Так что неудивительно, если Марку захотелось узнать, что скрывается под этим прохладным неприступным совершенством.
– Вы предполагали позировать для портрета сидя? – спросил он ее через некоторое время.
Она не повернула к нему головы, но плечи едва заметно шевельнулись.
– Наверное.
– Я хочу попросить вас, если вы не возражаете, подняться и на этот раз посмотреть в мою сторону. Если я начну ходить вокруг вас, не поворачивайтесь ко мне, а оставайтесь в той же позе. – И он действительно обошел ее несколько раз, а она стояла не шелохнувшись. – Если я попрошу вас постоять так час или два, вы сумеете это сделать? – спросил Марк.
– Да.
– Я поставлю рядом с вами стул, чтобы вы могли опереться. Я бы хотел, чтобы в следующий раз вы пришли в платье – таком, какое могли бы надеть вечером, открытое у шеи. Волосы, разумеется, должны быть причесаны так, как будто вы собираетесь куда-то на ужин. И принесите, пожалуйста, с собой веер.
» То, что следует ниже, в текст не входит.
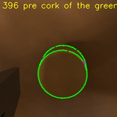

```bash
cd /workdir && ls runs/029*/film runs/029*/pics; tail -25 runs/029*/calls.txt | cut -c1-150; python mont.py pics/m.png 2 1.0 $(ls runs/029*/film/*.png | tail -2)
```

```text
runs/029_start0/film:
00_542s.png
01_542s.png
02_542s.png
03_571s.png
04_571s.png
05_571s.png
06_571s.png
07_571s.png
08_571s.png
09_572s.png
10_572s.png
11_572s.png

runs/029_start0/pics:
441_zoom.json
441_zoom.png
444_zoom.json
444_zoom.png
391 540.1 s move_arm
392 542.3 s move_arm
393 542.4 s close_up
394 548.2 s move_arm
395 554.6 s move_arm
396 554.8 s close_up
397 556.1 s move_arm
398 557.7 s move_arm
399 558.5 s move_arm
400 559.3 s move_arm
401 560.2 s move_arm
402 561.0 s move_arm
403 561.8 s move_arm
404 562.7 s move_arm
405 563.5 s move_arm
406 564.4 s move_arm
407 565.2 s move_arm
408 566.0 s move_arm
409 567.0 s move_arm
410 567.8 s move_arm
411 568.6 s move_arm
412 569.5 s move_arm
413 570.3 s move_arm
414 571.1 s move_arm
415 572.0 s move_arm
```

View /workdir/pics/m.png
– Как пожелаете, месье. Это все на сегодня?
– Да. Я сделал несколько быстрых набросков. Теперь мне нужно изучить их. – Он улыбнулся. – Очень тщательно. На это уйдет много часов.
– О… – На ее лице отразилось едва заметное удивление.
– Вам нужно всего лишь вернуться, – добавил он с любезной улыбкой, – тогда как я должен понять вас, то есть мне нужно многое узнать.
Эту фразу он произносил не впервые. Обычно она работала.
Она приходила на сеансы раз или два в неделю. Несмотря на неразговорчивость Ортанс, постепенно Марк обнаружил, что она много знает, бывала на всех выставках, посещала галереи. Смотрела пьесы и иногда слушала оперу, хотя музыка интересовала ее мало. Еще она принимала участие в благотворительных мероприятиях и даже была организатором одного или двух. Казалось, что она неплохо разбирается в юридической практике отца, и несколько ее кратких замечаний открыли Марку, что у нее острый нюх на возможность заработать деньги.